Argumentative Writing Cheat Sheet
The core ideas of Argumentative Writing distilled into a single, scannable reference — perfect for review or quick lookup.
Quick Reference
Defensible Thesis
A clear, specific, debatable claim that takes a position requiring defense.
Evidence Types
Personal experience, observation, reading, data, expert testimony -- each with different rhetorical weight.
Commentary and Reasoning
The logical explanation connecting evidence to the claim. Evidence alone does not argue; reasoning does.
Counterargument and Refutation
Acknowledging opposing views and explaining why your position is stronger.
Line of Reasoning
The logical sequence connecting claims, evidence, and commentary throughout an essay.
Rhetorical Strategies in Argument
Using ethos, pathos, logos, diction, and syntax strategically to strengthen persuasion.
Qualification and Nuance
Acknowledging complexity rather than overstating.
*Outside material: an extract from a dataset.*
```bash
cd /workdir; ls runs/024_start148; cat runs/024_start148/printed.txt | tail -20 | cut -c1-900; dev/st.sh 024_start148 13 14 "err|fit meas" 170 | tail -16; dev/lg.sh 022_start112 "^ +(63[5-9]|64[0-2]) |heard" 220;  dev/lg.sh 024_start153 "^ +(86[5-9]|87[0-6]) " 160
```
Uses hedging language.
Logical Fallacies to Avoid
Common reasoning errors: straw man, false dilemma, slippery slope, ad hominem, hasty generalization.
Evidence Integration
Smoothly incorporating evidence with signal phrases, quotation, paraphrase, and attribution.
Argument Structure
Introduction (context + thesis), body (claim + evidence + commentary), counterargument, conclusion (extension).